Ein Staat unterwirft sich der Zuständigkeit der Rheinschiffahrtsgerichte und der Berufungskammer der Zentralkommisslon für die Rheinschiffahrt auch, wenn er nach Ausübung hoheitlicher Tätigkeit auf dem Rhein als Beklagter zur Sacheverhandelt und Einwendungen erhebt, die nur ein Eingehen auf die Sache selbst enthalten.

Für Anker-Döpper nach § 3.42 RheinSchPVO sind bestimmte Abmessungen nicht vorgeschrieben.

Urteil der Berufungskammer der Zentralkommission für die Rheinschiffahrt

vom 2. September 1992

262 Z - 11/92

(Rheinschiffahrtsgericht Mannheim)

Zum Tatbestand:

 

Der Kläger ist Eigentümer des MS „Koos", das am 19. 12. 1989 bei klarem und sonnigem Wetter auf dem Oberrhein zu Berg fuhr. Am Steuer stand der 2. Schiffsführer K. Etwa um 10.20 Uhr umfuhr er den (rechtsrheinischen) Speyerer Grund. Dort lag zwischen den Kribben bei Rhein-km 402,63 das MS „Walter Türk" der Beklagten zu 1, um Messungen der Wasserfließgeschwindigkeit durchzuführen. Dessen Führer war der Beklagte zu 2. Das Schiff zeigte nach rechtsrheinisch eine rote und nach linksrheinisch eine rot-weiße Tafel. Es hatte bei Rhein-km 402,3 im Bereich der roten Tonnenstreichlinie einen Vorausanker aus- gebracht. Zur Kennzeichnung war an dem Anker eine Boje mit Radarreflektor befestigt und an dieser eine zweite, etwa 5 m unterhalb liegende Boje, festgemacht. Beide Bojen wurden von MS „Koos" überfahren. Das Schiff erlitt hierdurch einen Schraubenschaden. Die Bojen selbst rissen ab und gingen verloren.
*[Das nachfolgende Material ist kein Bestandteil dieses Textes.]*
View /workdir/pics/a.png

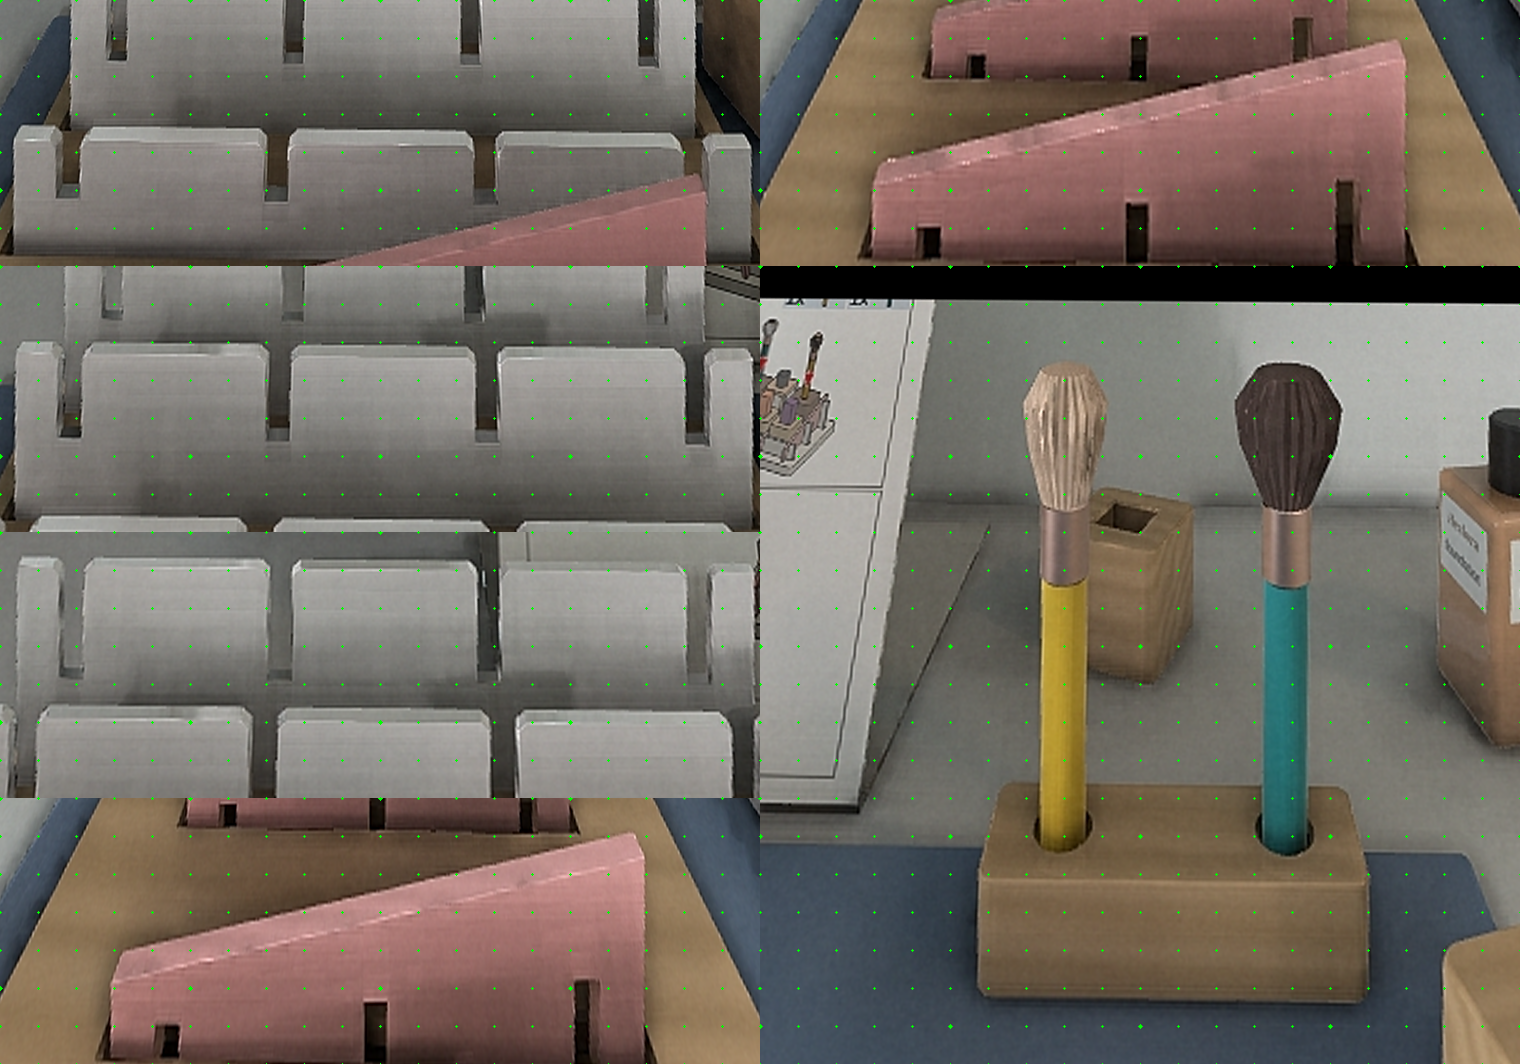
Der Kläger verlangt von den Beklagten seinen Unfallschaden ersetzt. Er behauptet, daß die Bojen für die Führung des MS „Koos" nicht erkennbar gewesen seien. Die obere Boje habe nicht den von § 3.04 Nr. 3 c RheinSchPV vorgeschriebenen Mindestabstand von 60 cm gehabt; dieser habe nur 50 cm betragen. Außerdem habe der unteren Boje der Radarreflektor gefehlt. Weiter hat er zur mangelnden Erkennbarkeit der Bojen vorgetragen, diese beruhe auch darauf, daß die Bojen „unter Wasser gezogen waren, horizontal im Wasser lagen, verblaßt und/oder verschmutzt waren", daß die „Ankerkette zu kurz nicht entsprechend dem Wasserstand ausgebracht war" und „die Döpper nicht in der vorgeschriebenen gelben Farbe angestrichen waren".

Die Beklagten haben Klageabweisung beantragt. Sie stellen ein Verschulden des Beklagten zu 2 an der Havarie in Abrede. Der Vorausanker des MS „Walter Türk" sei ordnungsgemäß durch gelbe Döpper im Sinne von § 3.42 RheinSchPV bezeichnet gewesen. Die „erste Boje" ohne Radarreflektor habe einen Durchmesser von 60 cm gehabt. Die „zweite Boje" (etwa 5 m oberhalb) sei eine Radarboje mit einem Durchmesser von 50 cm und einer Höhe von 90 cm gewesen; dieser Durchmesser sei nicht ordnungswidrig gewesen. Die Kennzeichnung mit zwei Bojen werde routinemäßig immer ausgeführt, und zwar unabhängig von der Stromgeschwindigkeit. Beide Bojen seien während der Meßdauer überwacht worden und stets gut sichtbar gewesen. — Vorsorglich hat die Beklagte zu 1 gegen den Klageanspruch mit einer Forderung aus dem Verlust der beiden Bojen aufgerechnet.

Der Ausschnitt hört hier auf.